山田風太郎先生の忍法帖シリーズについて書きます

魔界転生

初出

「大阪新聞」ほか 1964年12月18日〜1966年2月24日 「おぼろ忍法帖」として連載

時代

寛永15年(1638年)〜正保3年(1646年)

主な出来事

あらすじ

島原の乱に敗れた森宗意軒は忍法、魔界転生で剣豪たちを復活させ、江戸幕府への復讐を目論む。
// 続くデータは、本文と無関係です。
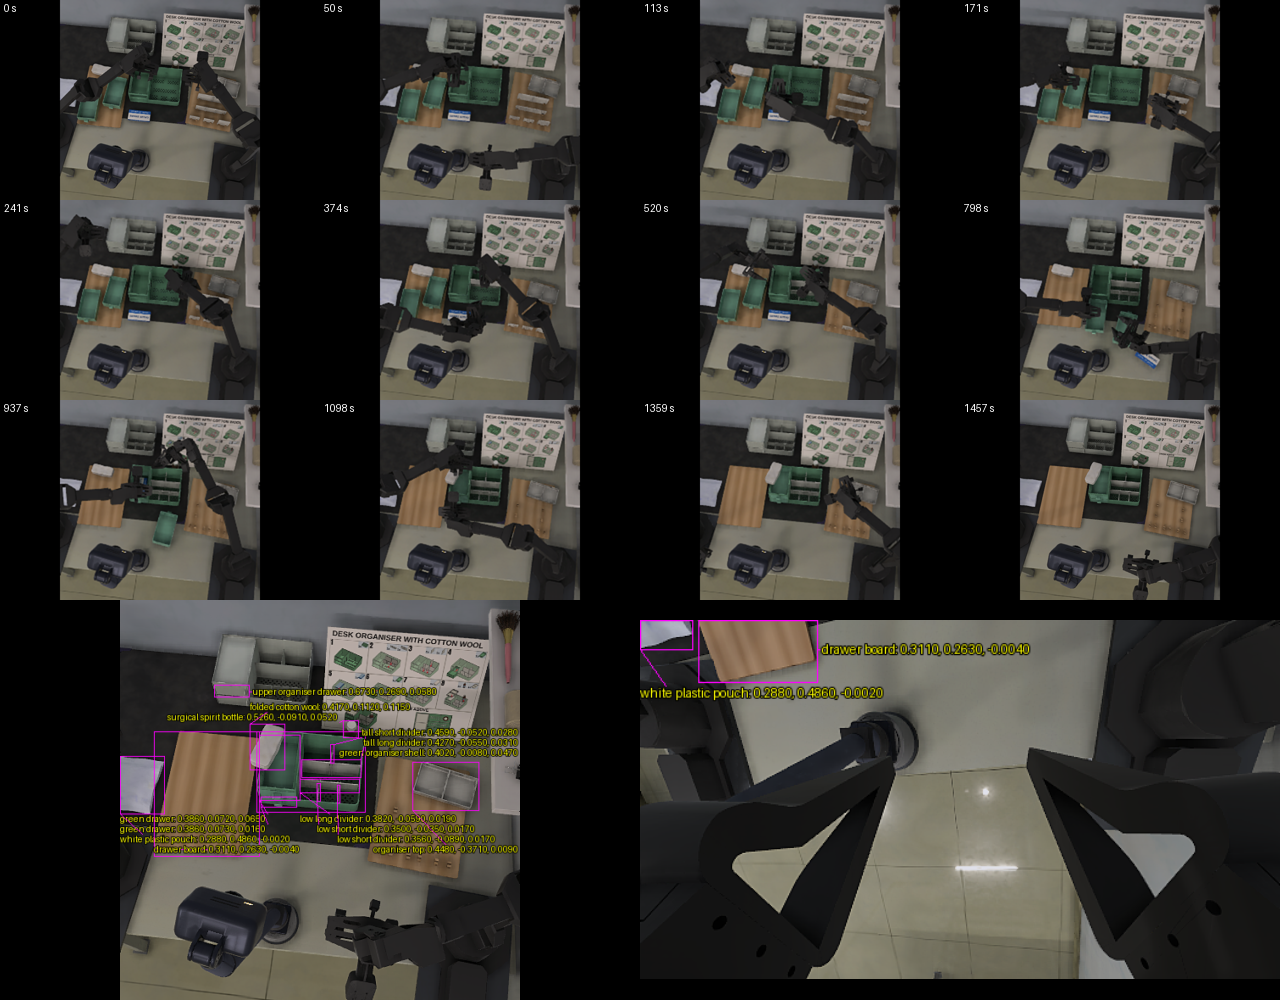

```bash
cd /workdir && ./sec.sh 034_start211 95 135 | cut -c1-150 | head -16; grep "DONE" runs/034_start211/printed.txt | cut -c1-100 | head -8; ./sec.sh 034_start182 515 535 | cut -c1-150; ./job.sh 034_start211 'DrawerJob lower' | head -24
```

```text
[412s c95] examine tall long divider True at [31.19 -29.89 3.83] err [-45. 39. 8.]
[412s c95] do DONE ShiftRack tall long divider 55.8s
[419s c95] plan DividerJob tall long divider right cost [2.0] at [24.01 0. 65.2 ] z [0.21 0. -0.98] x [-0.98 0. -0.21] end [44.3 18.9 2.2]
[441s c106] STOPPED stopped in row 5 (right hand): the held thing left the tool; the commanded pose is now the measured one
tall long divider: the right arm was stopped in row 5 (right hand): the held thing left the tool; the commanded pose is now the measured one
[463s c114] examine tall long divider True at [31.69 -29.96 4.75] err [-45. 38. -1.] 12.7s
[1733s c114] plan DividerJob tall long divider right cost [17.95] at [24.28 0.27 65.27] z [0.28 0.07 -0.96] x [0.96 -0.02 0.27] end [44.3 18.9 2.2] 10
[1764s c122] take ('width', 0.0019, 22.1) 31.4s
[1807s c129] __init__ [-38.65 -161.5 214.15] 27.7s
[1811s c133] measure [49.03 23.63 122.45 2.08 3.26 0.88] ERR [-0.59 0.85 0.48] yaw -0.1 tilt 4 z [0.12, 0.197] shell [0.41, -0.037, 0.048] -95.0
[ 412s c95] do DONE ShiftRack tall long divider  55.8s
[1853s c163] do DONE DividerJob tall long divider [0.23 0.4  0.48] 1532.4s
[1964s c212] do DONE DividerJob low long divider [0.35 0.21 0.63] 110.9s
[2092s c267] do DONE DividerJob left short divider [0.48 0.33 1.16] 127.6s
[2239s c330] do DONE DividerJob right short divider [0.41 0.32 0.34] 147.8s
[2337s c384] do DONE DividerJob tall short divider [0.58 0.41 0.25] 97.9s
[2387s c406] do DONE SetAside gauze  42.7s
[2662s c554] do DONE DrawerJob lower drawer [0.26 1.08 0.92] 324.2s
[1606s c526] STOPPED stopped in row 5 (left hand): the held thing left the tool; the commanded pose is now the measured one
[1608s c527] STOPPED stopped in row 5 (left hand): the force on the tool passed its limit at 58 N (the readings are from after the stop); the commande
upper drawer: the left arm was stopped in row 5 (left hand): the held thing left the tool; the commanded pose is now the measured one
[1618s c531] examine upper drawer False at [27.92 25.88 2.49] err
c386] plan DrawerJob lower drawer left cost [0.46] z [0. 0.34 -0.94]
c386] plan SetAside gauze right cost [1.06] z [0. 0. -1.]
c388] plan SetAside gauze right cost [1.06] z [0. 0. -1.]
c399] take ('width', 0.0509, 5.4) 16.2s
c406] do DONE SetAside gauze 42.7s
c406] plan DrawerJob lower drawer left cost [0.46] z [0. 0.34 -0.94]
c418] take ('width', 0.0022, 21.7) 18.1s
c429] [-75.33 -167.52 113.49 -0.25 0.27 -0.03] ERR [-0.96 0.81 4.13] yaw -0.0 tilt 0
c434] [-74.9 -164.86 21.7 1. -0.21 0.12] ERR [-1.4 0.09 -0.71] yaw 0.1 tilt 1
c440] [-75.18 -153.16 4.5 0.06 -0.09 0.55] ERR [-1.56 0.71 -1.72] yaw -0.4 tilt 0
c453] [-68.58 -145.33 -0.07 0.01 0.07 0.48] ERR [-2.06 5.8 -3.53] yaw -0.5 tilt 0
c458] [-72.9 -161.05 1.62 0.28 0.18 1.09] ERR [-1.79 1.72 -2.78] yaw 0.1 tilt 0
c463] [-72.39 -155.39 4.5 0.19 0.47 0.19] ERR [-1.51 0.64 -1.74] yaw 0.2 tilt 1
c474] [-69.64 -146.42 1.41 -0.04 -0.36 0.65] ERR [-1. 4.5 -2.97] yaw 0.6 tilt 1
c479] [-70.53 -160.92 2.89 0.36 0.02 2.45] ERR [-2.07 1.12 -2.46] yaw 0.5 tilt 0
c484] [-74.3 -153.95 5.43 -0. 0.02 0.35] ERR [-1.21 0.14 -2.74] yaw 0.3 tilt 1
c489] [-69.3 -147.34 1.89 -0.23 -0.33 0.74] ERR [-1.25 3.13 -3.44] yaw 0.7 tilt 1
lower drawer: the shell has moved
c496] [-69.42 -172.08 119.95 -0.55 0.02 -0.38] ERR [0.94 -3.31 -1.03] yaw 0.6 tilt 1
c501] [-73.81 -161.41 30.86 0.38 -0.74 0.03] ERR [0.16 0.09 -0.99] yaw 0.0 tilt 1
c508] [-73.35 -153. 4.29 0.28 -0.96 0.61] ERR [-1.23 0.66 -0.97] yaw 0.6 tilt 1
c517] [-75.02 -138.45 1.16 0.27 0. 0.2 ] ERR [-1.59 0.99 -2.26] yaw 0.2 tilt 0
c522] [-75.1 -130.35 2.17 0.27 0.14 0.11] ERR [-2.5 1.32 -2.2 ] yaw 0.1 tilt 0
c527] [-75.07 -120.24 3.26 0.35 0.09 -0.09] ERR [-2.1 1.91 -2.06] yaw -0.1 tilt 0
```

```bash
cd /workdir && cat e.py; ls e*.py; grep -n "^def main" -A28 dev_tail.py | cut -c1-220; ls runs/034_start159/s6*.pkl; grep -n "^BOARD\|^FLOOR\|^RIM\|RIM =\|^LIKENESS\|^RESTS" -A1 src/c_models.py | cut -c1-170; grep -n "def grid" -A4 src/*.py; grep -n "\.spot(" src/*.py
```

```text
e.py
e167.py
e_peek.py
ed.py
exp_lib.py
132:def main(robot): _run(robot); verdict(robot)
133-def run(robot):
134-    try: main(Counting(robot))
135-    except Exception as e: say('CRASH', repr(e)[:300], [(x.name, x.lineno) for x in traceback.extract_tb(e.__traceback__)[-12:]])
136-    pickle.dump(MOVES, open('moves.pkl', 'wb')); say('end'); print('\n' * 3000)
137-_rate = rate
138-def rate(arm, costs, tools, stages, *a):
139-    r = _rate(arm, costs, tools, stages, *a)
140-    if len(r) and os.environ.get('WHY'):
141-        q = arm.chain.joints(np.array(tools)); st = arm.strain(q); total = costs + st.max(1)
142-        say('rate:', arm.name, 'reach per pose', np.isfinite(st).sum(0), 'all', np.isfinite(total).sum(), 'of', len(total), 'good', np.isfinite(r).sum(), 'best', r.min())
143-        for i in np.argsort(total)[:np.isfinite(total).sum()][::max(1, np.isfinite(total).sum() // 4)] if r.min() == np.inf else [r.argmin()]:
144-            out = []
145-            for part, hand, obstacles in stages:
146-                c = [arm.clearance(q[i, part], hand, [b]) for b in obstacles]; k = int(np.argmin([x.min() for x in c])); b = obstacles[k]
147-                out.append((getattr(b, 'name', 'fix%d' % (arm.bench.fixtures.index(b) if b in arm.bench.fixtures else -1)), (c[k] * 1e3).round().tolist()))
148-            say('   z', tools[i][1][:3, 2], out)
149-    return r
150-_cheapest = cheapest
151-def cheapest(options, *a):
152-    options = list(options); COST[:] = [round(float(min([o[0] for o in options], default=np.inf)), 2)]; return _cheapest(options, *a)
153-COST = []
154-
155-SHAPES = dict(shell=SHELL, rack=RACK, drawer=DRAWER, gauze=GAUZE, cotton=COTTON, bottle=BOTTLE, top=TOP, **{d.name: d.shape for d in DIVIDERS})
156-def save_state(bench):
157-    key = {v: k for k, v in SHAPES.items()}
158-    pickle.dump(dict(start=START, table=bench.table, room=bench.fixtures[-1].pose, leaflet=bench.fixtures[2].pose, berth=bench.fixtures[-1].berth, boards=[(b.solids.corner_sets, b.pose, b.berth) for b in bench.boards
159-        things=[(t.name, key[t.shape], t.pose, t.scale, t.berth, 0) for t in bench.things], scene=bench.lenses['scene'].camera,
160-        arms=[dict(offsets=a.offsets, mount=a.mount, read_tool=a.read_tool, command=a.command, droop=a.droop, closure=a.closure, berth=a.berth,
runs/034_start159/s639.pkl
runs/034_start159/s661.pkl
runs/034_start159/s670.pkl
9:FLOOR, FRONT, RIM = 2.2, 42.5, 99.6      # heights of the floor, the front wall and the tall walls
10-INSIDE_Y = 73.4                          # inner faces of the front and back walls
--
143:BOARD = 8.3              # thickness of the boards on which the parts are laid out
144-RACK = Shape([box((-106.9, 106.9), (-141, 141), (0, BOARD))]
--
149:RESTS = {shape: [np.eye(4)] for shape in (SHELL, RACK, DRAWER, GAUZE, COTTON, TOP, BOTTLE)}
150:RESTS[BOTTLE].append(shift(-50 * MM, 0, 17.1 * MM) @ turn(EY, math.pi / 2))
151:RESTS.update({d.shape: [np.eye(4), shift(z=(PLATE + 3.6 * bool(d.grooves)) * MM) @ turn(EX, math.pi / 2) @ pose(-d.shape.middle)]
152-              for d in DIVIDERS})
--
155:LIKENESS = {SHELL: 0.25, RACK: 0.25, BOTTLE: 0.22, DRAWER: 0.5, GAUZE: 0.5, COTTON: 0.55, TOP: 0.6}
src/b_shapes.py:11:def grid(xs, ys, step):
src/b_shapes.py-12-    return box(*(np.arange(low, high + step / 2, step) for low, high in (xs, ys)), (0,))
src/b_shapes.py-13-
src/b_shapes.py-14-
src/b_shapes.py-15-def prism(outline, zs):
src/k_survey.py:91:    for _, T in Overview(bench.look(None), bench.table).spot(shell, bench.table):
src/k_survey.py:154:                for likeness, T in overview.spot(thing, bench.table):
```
柳生十兵衛を仲間にするために復活した魔界衆が勝負を挑み、対峙していく。

登場人物(柳生衆)

柳生 十兵衛 三厳(やぎゅう じゅうべえ みつよし)

柳生宗矩の長男だが、柳生谷に放逐させられた。森宗意軒に魔界転生の対象として狙われ、魔界衆と対決していく。愛刀は三池典太。

磯谷 千八(いそや せんぱち)

柳生十人衆の一人。

逸見 瀬兵衛(へんみ せへえ)

柳生十人衆の一人。

伊達 佐十郎(だて さじゅうろう)

柳生十人衆の一人。

北条 主税(ほうじょう ちから)

柳生十人衆の一人。

小栗 丈馬(おぐり じょうま)

柳生十人衆の一人。

戸田 五太夫(とだ ごだゆう)

柳生十人衆の一人。

三枝 麻右衛門(さえぐさ あさえもん)

柳生十人衆の一人。

小屋 小三郎(こや こさぶろう)

柳生十人衆の一人。

金丸 内匠(かなまる たくみ)

柳生十人衆の一人。

平岡 慶之助(ひらおか けいのすけ)

柳生十人衆の一人。

登場人物(魔界衆)

天草 四郎 時貞(あまくさ しろう ときさだ)

島原の乱の反乱軍の総大将。島原の乱で討死するが、魔界転生する。

忍法:髪切丸(かみきりまる)

交合中の女の髪を輪にしたものを投げ、輪にかけたものを切断する。

荒木 又右衛門(あらき またえもん)

柳生流の剣士。鍵屋の辻の決闘で仇討ちの助太刀をしたのち、死亡するが、魔界転生する。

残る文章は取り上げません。